IBM’s revenues slipped another 3 per cent in the latest quarter, falling short of Wall Street’s expectations as the decline in the US technology group’s core business continued to outweigh the newer markets on which it has pinned its future.

News of the first-quarter earnings brought a near-4 per cent fall in the company’s shares in after-market trading on Tuesday, despite pro-forma profits that were stronger than analysts had projected.

IBM has told investors that it expects to return to sustainable single-digit revenue growth once its so-called “strategic imperatives” — cloud, analytics, mobile, social and security — tip the balance after a period of retrenchment. It has not, however, predicted when that moment will come, and the continued slide in overall revenues has weighed on Wall Street confidence in the turnaround being engineered by chief executive officer Ginni Rometty.
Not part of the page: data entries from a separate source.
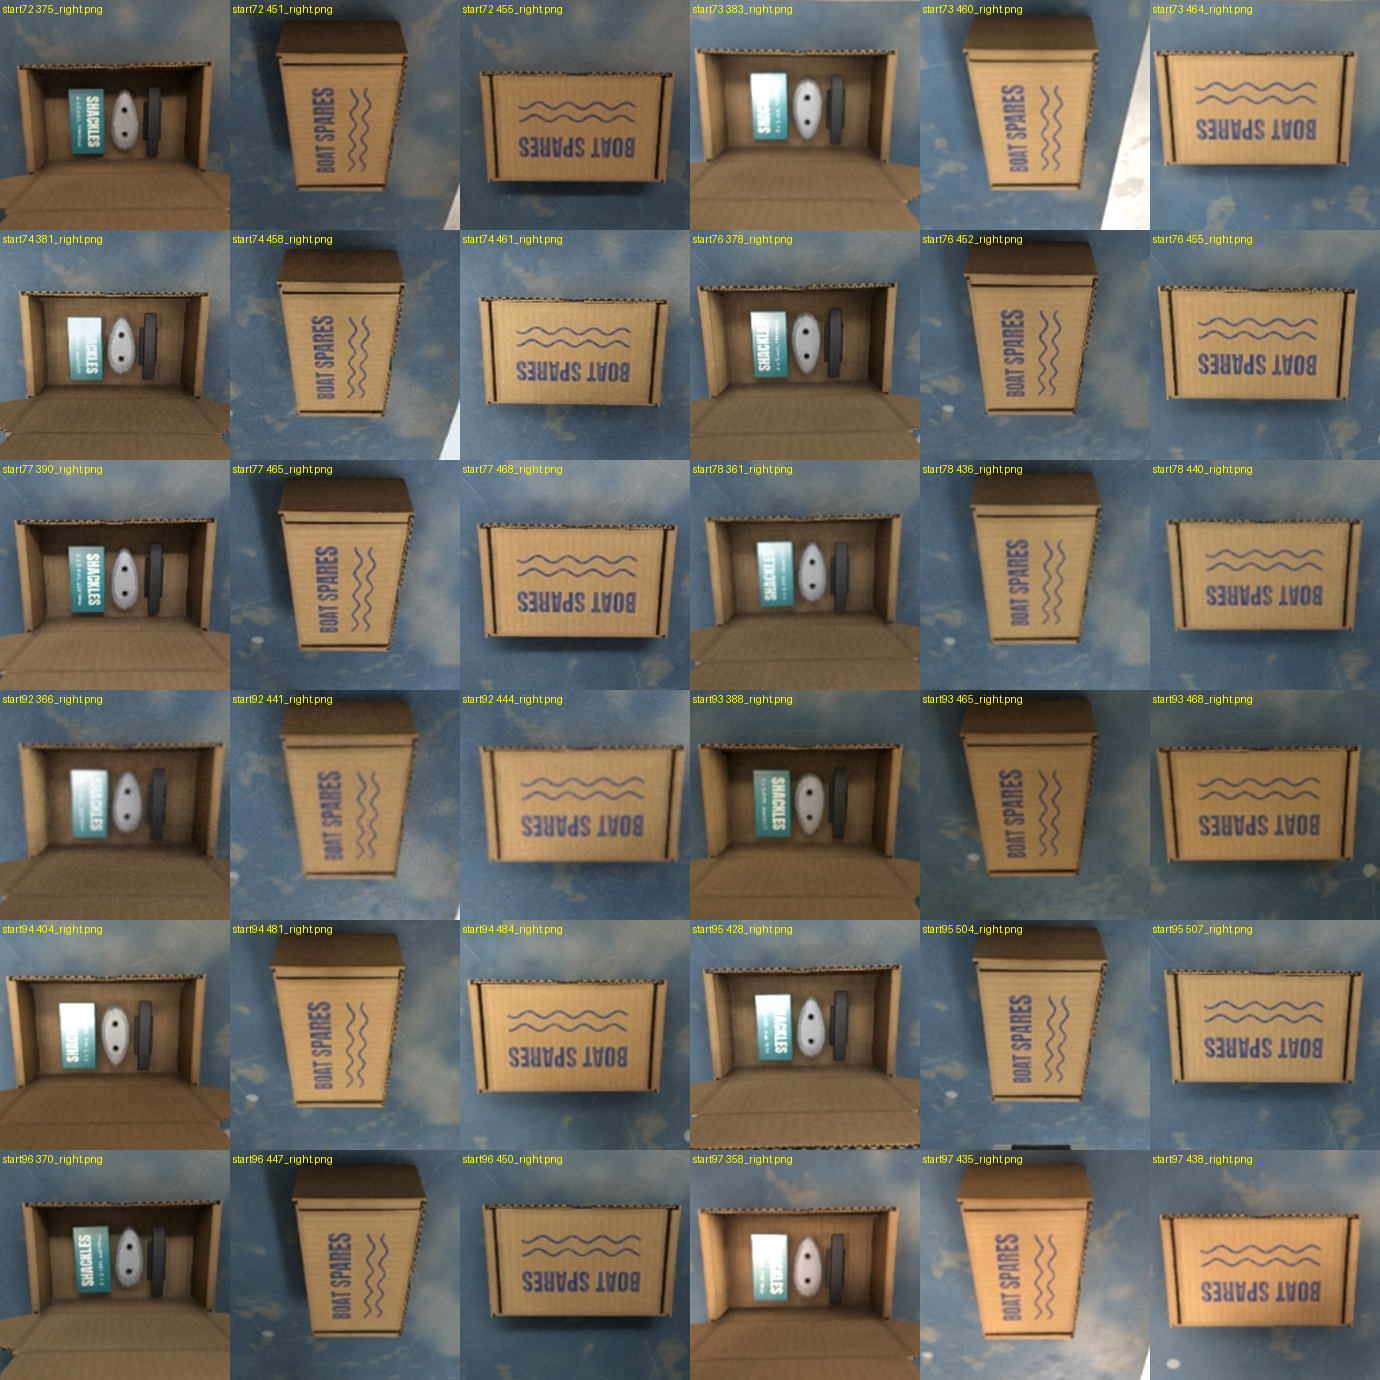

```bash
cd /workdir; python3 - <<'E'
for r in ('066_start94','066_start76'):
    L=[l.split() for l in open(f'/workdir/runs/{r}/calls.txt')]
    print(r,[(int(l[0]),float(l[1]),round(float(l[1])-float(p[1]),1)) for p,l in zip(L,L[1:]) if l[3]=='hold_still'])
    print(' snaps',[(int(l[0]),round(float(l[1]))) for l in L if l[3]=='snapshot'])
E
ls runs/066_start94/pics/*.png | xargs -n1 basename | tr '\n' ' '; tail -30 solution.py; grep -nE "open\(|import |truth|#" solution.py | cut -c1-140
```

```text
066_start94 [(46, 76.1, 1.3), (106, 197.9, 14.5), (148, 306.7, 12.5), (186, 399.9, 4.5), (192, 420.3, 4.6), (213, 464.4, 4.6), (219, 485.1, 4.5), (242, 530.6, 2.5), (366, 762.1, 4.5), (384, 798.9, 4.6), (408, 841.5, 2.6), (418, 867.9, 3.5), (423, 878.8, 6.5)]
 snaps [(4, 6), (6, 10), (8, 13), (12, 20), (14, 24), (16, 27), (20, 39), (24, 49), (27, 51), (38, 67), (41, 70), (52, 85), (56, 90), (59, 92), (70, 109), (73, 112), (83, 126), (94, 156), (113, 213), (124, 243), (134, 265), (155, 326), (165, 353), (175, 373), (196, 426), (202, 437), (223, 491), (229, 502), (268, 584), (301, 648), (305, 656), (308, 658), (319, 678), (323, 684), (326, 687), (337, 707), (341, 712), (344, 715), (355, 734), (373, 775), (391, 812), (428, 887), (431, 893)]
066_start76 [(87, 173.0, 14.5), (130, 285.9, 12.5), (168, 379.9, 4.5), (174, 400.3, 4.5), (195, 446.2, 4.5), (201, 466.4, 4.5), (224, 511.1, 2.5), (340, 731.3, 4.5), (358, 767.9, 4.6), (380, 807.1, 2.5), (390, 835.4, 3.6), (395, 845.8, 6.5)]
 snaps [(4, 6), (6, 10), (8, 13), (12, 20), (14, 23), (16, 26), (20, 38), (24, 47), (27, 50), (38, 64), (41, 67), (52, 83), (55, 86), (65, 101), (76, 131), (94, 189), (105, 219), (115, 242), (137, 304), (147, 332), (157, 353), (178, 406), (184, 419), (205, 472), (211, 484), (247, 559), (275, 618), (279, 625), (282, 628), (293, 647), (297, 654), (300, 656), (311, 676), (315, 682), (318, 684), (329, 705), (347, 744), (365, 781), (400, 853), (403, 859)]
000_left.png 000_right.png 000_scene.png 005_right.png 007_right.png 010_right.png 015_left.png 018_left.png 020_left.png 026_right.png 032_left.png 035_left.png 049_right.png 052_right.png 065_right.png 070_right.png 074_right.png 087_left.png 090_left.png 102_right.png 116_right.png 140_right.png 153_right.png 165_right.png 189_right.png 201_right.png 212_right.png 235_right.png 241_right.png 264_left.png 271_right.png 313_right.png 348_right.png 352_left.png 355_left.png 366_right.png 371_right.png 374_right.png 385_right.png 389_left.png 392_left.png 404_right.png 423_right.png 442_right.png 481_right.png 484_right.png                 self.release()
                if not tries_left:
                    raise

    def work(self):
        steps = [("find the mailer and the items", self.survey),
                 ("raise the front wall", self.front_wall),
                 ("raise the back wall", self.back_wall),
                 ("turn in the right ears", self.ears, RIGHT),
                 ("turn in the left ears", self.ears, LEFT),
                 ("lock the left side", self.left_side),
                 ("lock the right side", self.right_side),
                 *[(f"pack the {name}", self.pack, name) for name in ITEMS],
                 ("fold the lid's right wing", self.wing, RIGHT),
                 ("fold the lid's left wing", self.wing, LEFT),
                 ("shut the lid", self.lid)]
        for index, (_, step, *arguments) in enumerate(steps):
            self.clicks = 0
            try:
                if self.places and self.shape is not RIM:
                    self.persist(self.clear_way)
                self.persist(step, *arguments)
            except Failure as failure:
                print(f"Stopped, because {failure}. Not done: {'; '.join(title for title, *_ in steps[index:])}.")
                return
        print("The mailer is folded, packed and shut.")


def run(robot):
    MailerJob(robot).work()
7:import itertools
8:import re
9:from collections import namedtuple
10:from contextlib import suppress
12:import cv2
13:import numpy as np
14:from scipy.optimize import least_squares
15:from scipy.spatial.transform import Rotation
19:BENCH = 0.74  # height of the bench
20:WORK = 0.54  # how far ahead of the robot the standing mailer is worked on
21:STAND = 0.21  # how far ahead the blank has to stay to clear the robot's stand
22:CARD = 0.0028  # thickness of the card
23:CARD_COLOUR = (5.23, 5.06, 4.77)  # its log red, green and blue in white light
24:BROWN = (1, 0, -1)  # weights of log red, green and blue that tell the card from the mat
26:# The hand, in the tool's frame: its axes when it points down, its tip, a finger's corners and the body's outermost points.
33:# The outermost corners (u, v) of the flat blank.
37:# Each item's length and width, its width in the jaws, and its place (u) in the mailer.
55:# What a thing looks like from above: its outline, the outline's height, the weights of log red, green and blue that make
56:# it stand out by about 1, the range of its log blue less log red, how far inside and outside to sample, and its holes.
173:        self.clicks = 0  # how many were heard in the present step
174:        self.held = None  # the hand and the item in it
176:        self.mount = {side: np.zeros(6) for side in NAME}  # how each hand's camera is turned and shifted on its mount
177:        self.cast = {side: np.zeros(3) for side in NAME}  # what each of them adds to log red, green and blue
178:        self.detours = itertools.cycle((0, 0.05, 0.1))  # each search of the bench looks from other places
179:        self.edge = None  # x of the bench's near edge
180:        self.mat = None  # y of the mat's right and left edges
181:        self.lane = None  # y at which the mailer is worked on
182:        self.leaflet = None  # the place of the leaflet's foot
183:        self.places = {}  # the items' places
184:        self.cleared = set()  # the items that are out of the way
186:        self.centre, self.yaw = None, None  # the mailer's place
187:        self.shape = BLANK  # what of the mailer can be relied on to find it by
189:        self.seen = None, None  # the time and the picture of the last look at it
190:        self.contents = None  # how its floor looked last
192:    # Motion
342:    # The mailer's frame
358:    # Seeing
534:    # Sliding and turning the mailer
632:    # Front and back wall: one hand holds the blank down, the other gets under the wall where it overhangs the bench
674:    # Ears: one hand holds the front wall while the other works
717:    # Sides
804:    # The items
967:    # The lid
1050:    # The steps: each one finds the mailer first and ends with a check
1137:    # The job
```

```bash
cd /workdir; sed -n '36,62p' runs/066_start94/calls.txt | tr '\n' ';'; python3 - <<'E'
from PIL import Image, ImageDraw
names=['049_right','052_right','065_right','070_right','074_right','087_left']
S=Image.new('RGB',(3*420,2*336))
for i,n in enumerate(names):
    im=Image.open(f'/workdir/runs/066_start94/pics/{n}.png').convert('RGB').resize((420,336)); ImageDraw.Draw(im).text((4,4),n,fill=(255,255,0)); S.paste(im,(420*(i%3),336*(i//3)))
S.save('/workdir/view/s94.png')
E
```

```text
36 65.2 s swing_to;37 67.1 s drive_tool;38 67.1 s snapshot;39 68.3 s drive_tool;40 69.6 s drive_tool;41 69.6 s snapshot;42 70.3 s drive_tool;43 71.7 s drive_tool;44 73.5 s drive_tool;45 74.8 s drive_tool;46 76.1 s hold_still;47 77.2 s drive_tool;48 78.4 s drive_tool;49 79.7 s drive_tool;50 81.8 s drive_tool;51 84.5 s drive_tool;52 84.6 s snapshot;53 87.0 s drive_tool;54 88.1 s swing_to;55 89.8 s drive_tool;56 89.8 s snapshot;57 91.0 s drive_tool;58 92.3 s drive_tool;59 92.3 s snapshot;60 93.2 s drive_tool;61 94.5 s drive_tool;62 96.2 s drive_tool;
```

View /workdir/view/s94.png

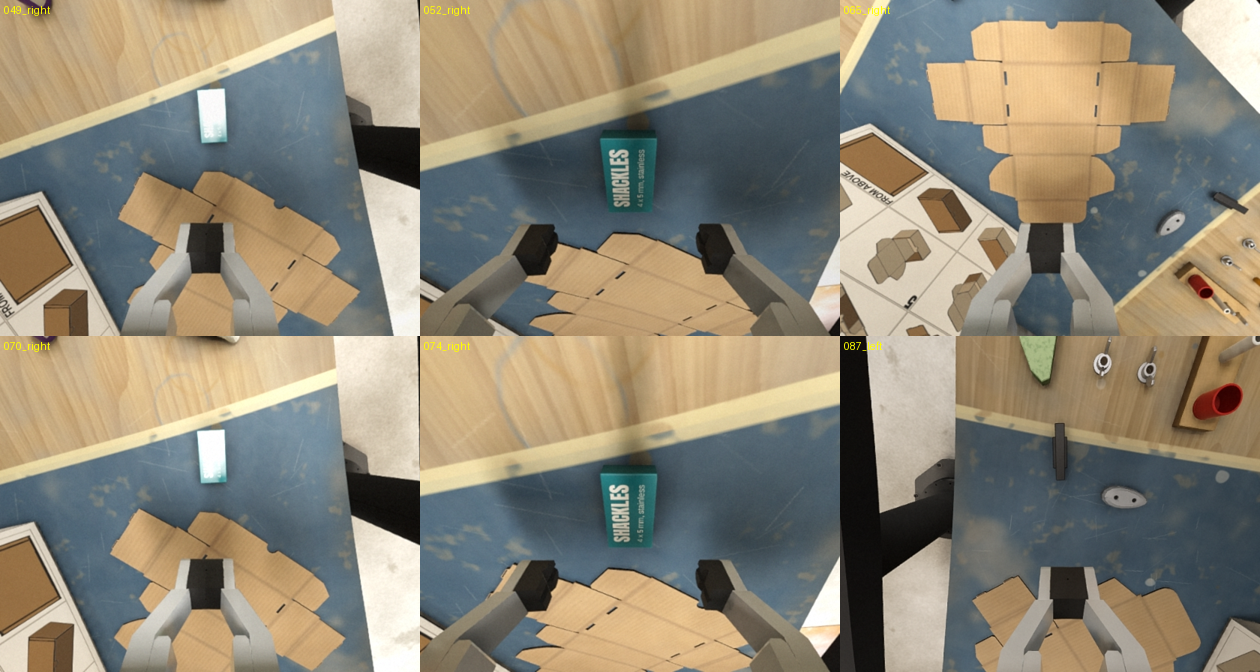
For the latest period, Big Blue reported revenues of $18.2bn, below the $18.4bn analysts had been expecting. Its pro-forma earnings per share — the measure on which investors judge the company — came in at $2.38, ahead of the forecast $2.35.

Growth in IBM’s “strategic imperatives” in the quarter reached 12 per cent, and at $7.8bn these businesses now account for 43 per cent of overall revenue. The company’s core business saw a continued erosion, however,with revenue from these operations falling around 12 per cent.